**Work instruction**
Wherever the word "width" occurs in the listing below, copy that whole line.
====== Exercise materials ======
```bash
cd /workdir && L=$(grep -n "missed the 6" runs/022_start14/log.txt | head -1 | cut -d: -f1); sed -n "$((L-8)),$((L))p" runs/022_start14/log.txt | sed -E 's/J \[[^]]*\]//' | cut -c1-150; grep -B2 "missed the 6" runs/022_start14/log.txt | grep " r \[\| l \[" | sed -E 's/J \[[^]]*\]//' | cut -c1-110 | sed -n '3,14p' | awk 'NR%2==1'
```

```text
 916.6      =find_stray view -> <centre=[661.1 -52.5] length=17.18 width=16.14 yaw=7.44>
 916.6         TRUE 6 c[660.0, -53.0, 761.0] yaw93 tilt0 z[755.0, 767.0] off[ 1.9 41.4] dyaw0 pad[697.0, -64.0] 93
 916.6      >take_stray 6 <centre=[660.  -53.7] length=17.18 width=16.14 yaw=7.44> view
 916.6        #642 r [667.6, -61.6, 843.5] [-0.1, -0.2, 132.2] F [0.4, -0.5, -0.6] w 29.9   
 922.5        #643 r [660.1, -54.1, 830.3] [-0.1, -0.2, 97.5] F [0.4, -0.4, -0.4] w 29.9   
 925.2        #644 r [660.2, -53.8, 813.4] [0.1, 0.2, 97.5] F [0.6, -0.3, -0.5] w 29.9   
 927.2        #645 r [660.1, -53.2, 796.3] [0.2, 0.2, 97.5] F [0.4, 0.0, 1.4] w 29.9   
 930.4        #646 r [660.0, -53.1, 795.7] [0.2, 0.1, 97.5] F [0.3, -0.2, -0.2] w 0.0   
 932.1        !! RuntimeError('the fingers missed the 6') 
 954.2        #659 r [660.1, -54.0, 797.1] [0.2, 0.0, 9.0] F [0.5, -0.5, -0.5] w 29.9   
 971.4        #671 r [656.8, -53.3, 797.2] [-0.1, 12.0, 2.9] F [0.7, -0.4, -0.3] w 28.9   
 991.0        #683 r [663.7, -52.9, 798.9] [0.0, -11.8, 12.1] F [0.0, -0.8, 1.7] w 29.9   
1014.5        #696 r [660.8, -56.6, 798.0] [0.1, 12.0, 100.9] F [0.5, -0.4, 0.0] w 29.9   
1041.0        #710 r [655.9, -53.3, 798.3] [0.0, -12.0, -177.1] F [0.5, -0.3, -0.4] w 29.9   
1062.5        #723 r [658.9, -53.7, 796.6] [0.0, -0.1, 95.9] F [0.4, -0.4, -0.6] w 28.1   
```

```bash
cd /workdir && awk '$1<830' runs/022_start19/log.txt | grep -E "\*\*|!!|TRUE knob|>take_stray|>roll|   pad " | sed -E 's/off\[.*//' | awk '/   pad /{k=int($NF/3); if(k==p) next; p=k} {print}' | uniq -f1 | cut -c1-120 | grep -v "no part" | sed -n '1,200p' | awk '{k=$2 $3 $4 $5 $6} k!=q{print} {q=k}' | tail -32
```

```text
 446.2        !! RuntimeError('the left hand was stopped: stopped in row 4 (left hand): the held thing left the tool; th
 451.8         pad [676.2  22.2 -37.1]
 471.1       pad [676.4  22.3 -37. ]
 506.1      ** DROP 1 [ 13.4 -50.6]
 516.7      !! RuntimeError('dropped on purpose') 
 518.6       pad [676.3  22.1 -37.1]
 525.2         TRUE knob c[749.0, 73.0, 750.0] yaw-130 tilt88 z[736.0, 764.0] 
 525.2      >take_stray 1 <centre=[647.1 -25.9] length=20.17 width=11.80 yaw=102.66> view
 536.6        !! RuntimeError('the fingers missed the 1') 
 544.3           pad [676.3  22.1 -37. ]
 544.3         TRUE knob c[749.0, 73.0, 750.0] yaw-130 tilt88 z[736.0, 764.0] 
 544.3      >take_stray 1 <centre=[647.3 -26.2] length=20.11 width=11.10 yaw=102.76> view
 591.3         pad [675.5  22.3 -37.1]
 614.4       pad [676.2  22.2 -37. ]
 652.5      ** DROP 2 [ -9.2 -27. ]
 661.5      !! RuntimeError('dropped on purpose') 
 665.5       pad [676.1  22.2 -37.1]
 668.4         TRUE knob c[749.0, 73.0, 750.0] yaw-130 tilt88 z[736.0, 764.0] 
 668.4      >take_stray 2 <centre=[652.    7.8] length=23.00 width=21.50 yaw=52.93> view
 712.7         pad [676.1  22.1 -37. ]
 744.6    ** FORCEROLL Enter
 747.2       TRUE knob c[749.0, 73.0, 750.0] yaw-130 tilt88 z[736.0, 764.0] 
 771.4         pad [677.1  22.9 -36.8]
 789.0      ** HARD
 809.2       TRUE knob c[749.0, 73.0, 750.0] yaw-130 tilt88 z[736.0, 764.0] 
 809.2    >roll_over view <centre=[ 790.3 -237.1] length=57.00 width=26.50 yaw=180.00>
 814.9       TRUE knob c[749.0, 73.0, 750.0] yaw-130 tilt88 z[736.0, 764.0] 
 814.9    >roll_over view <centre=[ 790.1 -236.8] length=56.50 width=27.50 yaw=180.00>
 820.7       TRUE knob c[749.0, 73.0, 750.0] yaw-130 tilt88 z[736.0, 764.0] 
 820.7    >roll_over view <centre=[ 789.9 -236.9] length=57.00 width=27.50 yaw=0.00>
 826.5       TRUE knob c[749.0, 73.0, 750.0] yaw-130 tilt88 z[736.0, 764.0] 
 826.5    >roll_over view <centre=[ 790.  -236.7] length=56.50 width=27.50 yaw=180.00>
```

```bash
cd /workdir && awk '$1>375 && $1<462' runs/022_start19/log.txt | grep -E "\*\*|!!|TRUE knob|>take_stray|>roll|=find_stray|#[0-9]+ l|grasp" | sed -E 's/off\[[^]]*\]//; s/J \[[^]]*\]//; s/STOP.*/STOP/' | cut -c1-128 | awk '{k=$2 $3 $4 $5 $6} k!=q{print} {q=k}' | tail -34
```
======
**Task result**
 916.6      =find_stray view -> <centre=[661.1 -52.5] length=17.18 width=16.14 yaw=7.44>
 916.6      >take_stray 6 <centre=[660.  -53.7] length=17.18 width=16.14 yaw=7.44> view
 525.2      >take_stray 1 <centre=[647.1 -25.9] length=20.17 width=11.80 yaw=102.66> view
 544.3      >take_stray 1 <centre=[647.3 -26.2] length=20.11 width=11.10 yaw=102.76> view
 668.4      >take_stray 2 <centre=[652.    7.8] length=23.00 width=21.50 yaw=52.93> view
 809.2    >roll_over view <centre=[ 790.3 -237.1] length=57.00 width=26.50 yaw=180.00>
 814.9    >roll_over view <centre=[ 790.1 -236.8] length=56.50 width=27.50 yaw=180.00>
 820.7    >roll_over view <centre=[ 789.9 -236.9] length=57.00 width=27.50 yaw=0.00>
 826.5    >roll_over view <centre=[ 790.  -236.7] length=56.50 width=27.50 yaw=180.00>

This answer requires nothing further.